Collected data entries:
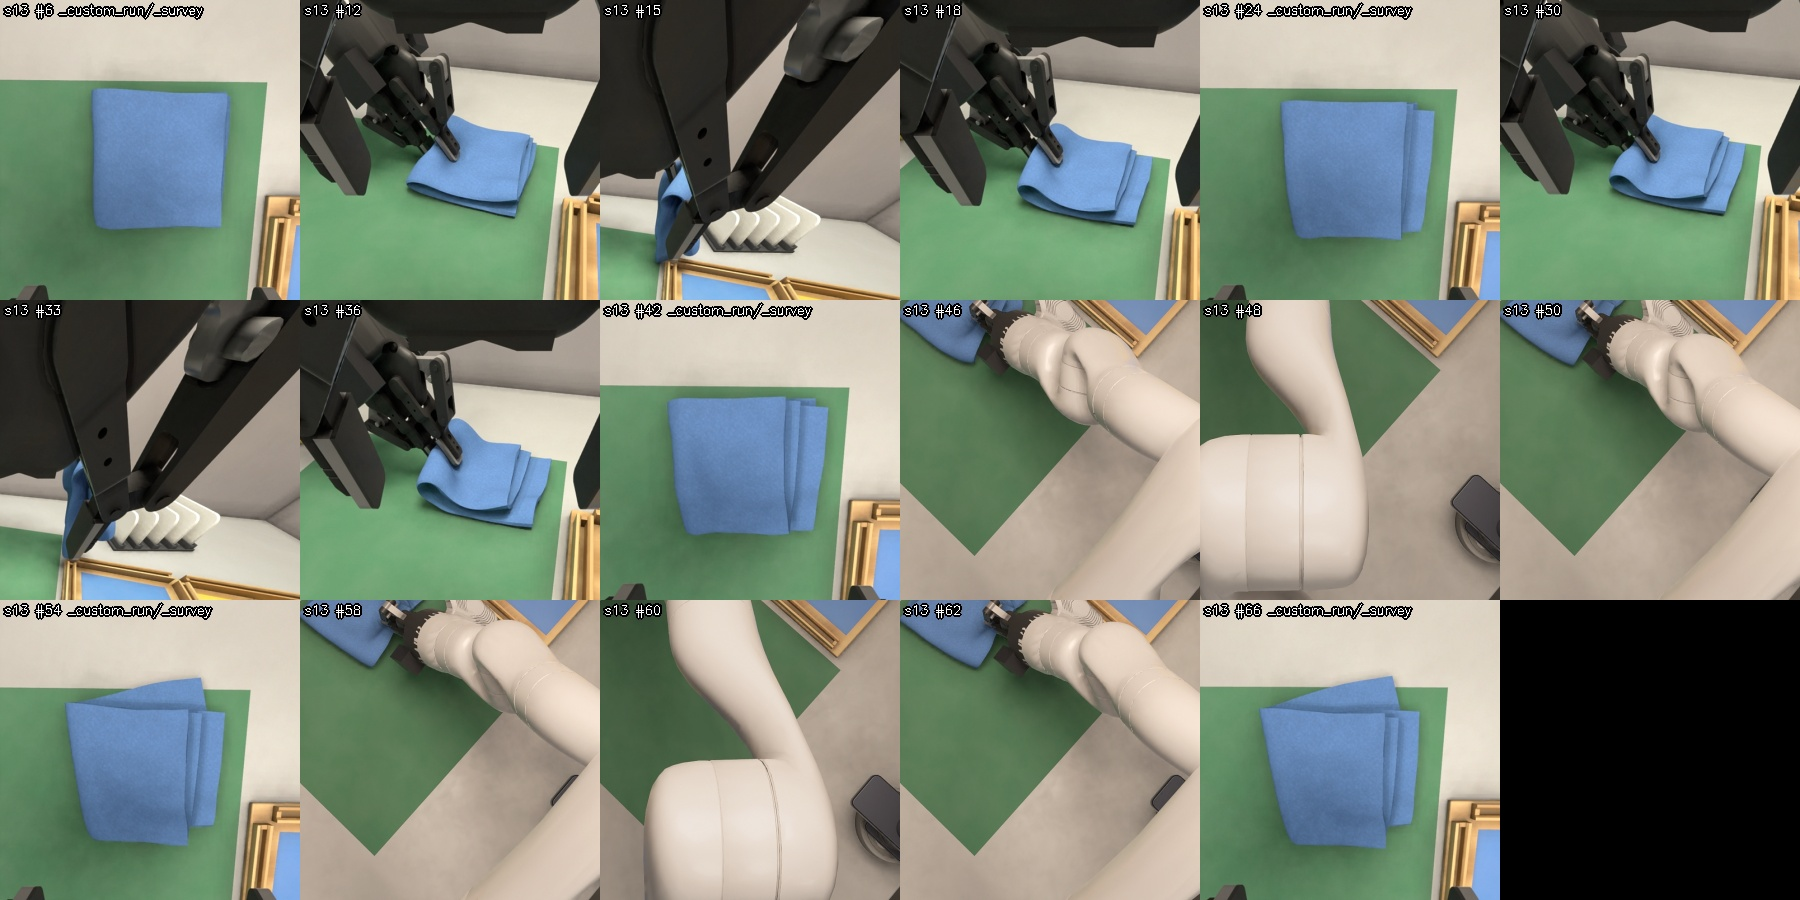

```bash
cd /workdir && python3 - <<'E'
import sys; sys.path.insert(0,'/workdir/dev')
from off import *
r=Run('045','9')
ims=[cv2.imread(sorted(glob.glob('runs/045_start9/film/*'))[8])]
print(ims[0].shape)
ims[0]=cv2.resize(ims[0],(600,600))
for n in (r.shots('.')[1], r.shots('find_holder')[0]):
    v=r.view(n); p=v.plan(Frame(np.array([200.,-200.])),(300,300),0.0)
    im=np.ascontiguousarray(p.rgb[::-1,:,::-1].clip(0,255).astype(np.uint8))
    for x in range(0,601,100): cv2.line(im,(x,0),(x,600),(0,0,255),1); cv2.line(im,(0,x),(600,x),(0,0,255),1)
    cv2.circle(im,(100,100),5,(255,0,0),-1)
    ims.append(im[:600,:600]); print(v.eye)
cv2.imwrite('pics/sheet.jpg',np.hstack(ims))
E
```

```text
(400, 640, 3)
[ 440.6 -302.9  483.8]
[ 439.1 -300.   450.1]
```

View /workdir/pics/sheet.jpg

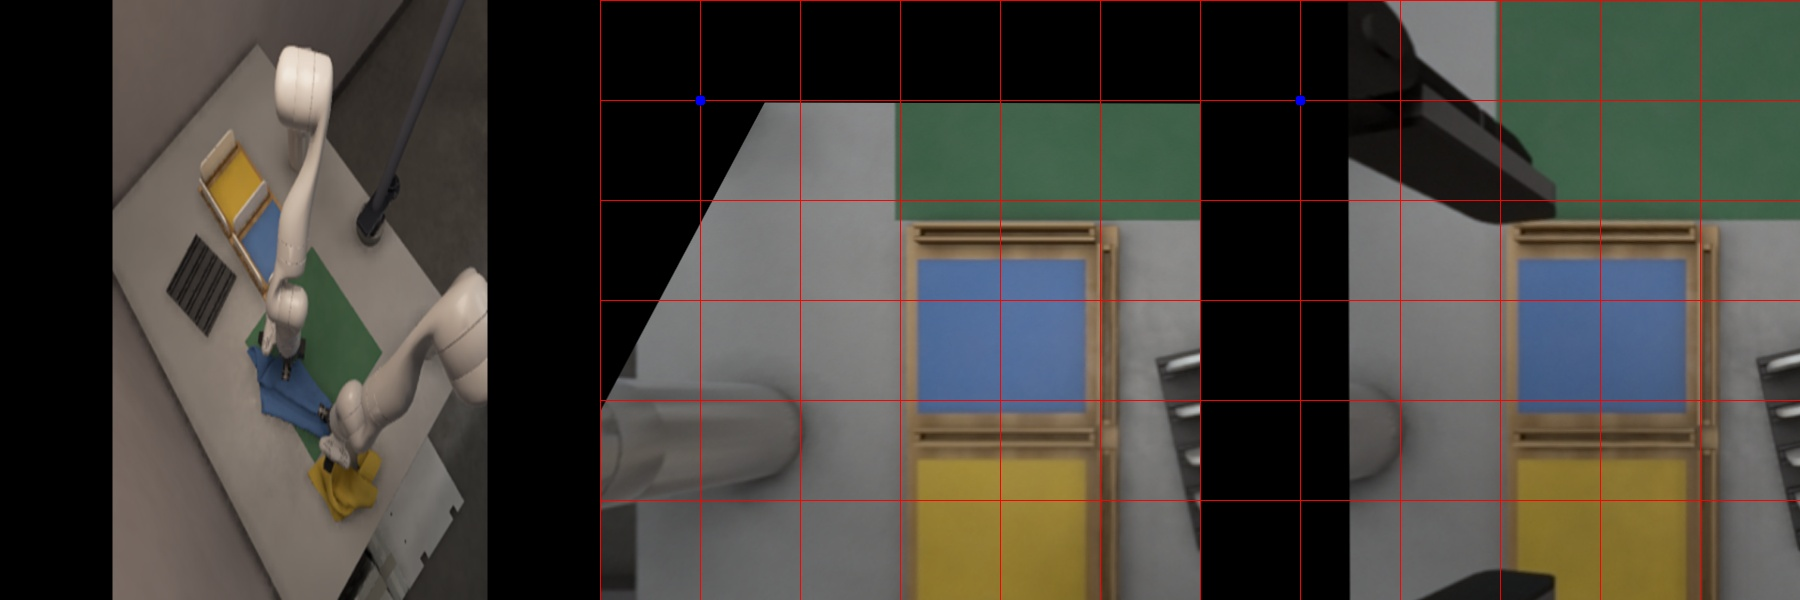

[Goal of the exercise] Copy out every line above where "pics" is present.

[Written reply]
cv2.imwrite('pics/sheet.jpg',np.hstack(ims))
View /workdir/pics/sheet.jpg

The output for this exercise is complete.